On a larger scale, Howell noted that the Gothic architecture of many inaccessible residential buildings makes them difficult to renovate.

“In our dorms, most of them, you just have a set of steps, and that only gets you to some rooms, so the difficulty we had in choosing to renovate those was, ‘Which rooms do you make accessible, and which ones do you not?’ ” he said. The University worked out an agreement with the state so that at least one of each room type, such as a double or quad, would be elevator-accessible in each dormitory.

But some of the greatest challenges lie in increasing the accessibility of academic buildings, Howell said.

Wheelchair-bound Mike Zhang ’17 noted that although he can enter most buildings, he once had to delegate a friend to hand in a paper for him at Dickinson Hall, the history department building whose stairs barred him from entering. He added that buttons to open doors to campus buildings are sometimes placed in inconvenient locations that he cannot reach.

Beyond building modifications, accessibility improvements will extend to transportation. Woodman said that she is now spearheading a point-to-point van service that will run in addition to wheelchair-accessible Tiger Transit buses, golf carts for temporarily handicapped students through University Health Services and scooter rentals through the Office of Disability Services already offered through the University. She explained that the van service is necessary because the bus service does not get faculty members close to where they need to teach and that conveniently located parking spaces are hard to find.

Aside from physical construction, Minter said administrators have just updated all of their policies for employee accommodations and are launching a big project to upgrade technology.
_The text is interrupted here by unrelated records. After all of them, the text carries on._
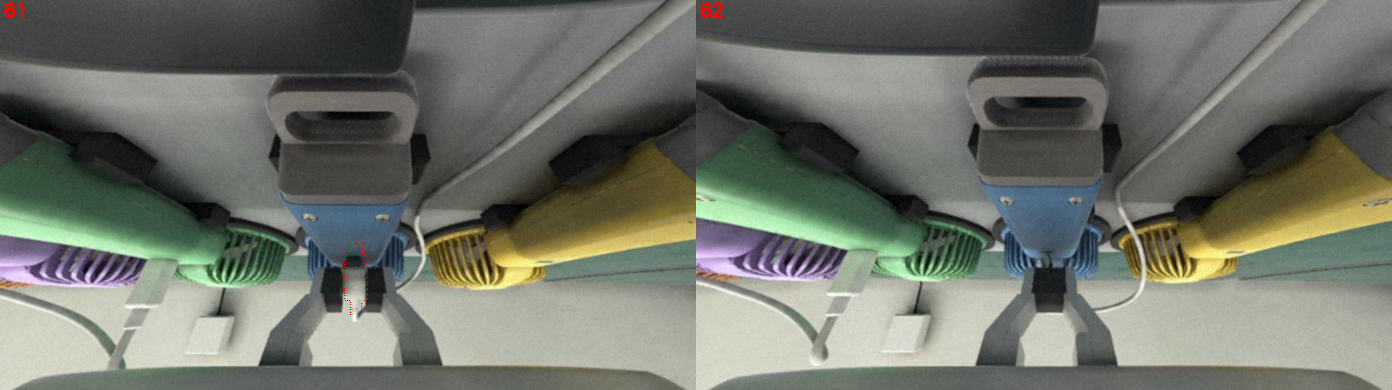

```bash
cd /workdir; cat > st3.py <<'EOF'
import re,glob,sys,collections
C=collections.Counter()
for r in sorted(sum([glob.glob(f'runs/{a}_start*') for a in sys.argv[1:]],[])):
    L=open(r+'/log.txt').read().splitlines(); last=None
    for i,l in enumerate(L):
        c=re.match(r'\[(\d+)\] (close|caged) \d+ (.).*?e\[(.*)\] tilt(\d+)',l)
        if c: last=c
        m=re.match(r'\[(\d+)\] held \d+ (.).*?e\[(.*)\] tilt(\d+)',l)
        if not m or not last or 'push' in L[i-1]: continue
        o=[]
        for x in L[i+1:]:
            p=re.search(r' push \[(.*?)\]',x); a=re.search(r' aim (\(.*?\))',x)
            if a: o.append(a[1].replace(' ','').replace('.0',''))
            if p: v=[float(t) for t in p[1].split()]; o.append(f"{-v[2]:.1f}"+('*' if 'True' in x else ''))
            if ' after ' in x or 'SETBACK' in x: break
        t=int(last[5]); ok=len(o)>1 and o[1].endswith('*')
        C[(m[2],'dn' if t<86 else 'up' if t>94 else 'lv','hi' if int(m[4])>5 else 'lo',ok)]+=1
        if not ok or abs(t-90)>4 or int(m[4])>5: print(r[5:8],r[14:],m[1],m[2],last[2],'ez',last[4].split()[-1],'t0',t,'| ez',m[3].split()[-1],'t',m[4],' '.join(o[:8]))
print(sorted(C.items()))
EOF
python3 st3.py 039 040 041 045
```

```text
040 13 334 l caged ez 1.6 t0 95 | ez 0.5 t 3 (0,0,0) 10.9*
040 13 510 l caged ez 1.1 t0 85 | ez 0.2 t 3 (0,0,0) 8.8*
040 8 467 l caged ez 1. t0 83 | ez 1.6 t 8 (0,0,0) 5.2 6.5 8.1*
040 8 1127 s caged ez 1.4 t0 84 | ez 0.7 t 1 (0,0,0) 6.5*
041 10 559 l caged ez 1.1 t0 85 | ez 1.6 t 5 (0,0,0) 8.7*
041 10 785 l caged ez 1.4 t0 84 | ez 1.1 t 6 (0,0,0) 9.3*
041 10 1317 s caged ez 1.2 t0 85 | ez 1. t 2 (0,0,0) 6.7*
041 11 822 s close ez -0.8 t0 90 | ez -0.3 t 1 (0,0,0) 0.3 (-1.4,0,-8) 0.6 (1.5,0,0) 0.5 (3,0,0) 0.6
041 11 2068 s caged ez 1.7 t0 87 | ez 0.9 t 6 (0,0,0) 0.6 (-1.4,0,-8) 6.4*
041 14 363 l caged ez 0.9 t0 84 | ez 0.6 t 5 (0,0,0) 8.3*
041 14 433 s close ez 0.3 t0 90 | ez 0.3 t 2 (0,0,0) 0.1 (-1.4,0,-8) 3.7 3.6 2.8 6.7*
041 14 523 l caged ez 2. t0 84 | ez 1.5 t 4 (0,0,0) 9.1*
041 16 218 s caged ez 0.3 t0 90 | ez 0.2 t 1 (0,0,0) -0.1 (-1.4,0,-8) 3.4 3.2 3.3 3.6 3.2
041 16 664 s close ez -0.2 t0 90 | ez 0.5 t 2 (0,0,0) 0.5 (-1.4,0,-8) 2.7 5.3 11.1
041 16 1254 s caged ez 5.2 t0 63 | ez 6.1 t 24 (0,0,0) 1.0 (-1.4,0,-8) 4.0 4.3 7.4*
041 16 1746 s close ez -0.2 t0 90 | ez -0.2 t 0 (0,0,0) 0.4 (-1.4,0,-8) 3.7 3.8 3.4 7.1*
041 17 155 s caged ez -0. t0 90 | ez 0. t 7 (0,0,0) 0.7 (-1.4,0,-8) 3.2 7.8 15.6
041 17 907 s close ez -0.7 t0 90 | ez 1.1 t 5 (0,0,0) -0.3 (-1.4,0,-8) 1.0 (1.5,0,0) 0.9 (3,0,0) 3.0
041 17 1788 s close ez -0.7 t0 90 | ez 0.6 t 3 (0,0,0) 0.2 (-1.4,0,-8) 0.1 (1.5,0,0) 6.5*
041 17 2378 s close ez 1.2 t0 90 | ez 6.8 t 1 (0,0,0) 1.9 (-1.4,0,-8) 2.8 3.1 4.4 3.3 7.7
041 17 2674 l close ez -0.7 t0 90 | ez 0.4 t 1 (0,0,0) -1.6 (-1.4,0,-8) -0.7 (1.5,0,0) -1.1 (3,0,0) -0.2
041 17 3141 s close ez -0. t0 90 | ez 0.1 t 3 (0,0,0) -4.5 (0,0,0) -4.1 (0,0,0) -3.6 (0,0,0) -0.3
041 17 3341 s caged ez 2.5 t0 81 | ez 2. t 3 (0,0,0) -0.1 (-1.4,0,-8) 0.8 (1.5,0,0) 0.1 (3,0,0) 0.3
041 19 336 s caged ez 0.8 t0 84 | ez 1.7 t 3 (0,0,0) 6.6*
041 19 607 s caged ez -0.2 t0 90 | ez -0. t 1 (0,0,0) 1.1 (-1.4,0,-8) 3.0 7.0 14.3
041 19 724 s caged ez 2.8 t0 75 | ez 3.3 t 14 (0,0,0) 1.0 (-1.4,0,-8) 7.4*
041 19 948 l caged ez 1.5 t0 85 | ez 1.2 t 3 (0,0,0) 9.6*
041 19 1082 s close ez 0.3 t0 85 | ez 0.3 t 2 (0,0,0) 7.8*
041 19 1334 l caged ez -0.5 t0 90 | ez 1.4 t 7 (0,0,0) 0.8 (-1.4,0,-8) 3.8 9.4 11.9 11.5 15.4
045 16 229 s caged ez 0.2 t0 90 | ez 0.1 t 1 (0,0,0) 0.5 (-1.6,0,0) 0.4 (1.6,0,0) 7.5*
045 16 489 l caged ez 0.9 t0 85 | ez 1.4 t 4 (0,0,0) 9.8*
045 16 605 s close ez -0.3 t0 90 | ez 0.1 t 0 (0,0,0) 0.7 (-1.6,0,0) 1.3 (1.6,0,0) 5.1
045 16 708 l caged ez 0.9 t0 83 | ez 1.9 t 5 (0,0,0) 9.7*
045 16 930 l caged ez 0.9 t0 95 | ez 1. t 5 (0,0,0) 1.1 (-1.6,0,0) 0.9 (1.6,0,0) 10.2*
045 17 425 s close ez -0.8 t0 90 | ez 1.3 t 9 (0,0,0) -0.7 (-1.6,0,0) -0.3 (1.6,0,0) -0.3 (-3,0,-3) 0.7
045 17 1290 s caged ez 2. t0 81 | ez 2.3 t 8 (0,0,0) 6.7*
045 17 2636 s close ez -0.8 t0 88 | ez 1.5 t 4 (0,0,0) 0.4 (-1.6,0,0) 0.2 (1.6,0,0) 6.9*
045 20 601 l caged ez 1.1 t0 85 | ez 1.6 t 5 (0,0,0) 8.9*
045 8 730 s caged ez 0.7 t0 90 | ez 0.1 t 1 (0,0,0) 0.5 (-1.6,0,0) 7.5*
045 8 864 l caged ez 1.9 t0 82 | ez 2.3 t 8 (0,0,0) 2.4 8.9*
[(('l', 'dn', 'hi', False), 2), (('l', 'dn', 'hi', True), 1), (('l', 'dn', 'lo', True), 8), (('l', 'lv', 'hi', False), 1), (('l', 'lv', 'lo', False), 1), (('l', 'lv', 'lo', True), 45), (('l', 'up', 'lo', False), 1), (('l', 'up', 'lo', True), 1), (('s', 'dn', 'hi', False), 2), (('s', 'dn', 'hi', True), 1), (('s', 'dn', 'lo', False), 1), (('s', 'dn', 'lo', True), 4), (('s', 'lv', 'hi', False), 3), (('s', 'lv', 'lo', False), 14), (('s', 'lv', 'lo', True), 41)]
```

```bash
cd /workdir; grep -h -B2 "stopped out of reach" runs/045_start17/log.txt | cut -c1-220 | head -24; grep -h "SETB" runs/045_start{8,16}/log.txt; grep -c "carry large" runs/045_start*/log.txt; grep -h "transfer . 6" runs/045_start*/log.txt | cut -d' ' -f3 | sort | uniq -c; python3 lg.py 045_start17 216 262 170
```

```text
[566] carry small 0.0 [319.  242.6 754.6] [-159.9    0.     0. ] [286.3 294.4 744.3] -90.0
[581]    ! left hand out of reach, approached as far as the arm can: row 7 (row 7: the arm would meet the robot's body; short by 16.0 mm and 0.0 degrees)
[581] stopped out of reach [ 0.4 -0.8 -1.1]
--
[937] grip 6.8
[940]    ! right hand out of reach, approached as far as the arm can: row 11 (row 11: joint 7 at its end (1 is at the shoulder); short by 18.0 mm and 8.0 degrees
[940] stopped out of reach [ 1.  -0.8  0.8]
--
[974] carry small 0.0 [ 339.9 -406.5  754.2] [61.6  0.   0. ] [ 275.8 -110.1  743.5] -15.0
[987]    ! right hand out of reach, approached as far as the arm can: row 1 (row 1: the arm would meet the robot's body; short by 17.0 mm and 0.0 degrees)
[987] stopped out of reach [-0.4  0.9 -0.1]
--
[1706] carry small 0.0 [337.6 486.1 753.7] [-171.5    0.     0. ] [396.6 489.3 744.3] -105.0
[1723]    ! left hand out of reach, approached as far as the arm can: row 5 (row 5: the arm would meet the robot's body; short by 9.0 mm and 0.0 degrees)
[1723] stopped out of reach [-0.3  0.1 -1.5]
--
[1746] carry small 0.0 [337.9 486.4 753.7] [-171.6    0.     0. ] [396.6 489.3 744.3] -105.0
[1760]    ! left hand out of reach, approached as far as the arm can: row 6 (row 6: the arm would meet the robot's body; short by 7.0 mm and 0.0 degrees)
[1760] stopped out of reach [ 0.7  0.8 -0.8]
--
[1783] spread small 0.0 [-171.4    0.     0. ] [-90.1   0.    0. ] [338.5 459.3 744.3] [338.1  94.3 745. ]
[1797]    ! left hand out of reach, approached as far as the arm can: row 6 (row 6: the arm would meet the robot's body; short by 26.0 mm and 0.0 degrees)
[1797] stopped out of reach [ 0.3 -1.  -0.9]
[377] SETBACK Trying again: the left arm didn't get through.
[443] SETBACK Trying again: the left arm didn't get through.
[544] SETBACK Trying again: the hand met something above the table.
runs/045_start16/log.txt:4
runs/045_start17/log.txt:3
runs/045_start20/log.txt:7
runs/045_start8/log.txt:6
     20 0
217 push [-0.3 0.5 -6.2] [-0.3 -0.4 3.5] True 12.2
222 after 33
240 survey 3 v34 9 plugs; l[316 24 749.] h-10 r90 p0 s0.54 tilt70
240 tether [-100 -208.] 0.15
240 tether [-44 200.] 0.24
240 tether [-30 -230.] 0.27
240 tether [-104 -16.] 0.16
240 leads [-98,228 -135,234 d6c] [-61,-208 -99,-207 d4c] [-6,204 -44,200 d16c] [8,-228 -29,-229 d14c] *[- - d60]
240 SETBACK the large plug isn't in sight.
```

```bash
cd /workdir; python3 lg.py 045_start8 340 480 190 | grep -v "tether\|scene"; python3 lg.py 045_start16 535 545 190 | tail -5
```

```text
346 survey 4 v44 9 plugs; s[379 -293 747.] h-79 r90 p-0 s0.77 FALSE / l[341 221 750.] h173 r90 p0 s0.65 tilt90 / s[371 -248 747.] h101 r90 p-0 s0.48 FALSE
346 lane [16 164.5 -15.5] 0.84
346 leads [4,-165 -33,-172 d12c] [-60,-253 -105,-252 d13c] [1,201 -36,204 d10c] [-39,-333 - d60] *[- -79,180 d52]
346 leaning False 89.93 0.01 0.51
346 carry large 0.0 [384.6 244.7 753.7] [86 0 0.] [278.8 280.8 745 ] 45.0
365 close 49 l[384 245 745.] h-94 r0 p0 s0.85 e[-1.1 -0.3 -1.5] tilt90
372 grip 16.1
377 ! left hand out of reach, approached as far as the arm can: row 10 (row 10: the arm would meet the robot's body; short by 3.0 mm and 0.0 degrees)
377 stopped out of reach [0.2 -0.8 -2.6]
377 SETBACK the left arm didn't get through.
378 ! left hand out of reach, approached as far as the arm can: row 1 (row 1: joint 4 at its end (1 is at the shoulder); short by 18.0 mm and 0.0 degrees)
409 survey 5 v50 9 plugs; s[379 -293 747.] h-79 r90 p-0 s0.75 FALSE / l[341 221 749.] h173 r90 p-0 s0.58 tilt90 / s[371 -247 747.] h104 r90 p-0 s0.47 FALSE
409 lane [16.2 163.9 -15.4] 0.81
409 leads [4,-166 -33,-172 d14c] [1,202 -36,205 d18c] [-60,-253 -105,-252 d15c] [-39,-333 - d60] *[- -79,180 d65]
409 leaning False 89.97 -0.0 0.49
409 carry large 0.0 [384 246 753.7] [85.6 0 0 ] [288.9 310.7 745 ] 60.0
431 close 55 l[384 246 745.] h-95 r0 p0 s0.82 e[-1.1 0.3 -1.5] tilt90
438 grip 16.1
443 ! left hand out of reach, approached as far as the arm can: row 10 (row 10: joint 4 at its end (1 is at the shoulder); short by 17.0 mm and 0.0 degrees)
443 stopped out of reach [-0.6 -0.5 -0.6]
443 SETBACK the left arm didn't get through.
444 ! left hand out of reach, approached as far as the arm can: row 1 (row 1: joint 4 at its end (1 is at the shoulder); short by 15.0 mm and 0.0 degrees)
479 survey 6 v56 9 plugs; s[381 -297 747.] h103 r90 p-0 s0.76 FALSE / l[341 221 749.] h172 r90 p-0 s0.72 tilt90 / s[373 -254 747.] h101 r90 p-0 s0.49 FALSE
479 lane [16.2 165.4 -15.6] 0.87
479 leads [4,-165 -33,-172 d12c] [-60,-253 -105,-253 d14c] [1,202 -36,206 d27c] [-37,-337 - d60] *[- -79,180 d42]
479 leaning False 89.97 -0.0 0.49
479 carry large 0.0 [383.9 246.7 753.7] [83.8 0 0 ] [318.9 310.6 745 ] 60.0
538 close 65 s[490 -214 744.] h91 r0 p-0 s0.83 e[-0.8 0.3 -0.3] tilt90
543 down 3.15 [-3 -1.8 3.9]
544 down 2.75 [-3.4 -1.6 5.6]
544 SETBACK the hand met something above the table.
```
“All of our websites would be accessible to people with visual or hearing, or other sensory impairments. It’ll affect classroom technology, so making sure that classrooms will be accessible to people with sensory impairments, that library materials are accessible, that bank machines are accessible — anything that’s technology-based,” she explained.

The Office of Design and Construction plans to improve communication regarding accessible pathways around campus. “We met as recently as last week about updating the accessibility map, making it more accurate and leading towards … an interactive accessibility map that would help students or anyone who needs to find a route to this place or that place,” Howell said.

The Office of Disability Services also posted a new job offering last Tuesday for an access coordinator, whose job will include addressing physical accessibility, according to Woodman.

Woodman said the University has grown more proactive about including handicapped people in the last couple of years.

“In the past, people would say, ‘Oh? Disability? Well, send them to Eve [Woodman].’ But now people are realizing that they’re not all my students, they’re not all my visitors. Everyone takes ownership and realizes that we just need to make sure that they have equal access to whatever program or services there are on campus,” she said.

Minter noted that increasing accessibility requires daily attention.

“Responding well to the changing needs of our campus community and to the changing requirements of the Americans with Disabilities Act is a constant process,” she said. “We will never get to a place where we can say, ‘We’re victorious. We have done it all, and now we’re perfect.’ It’s something that we’re always going to be working on.”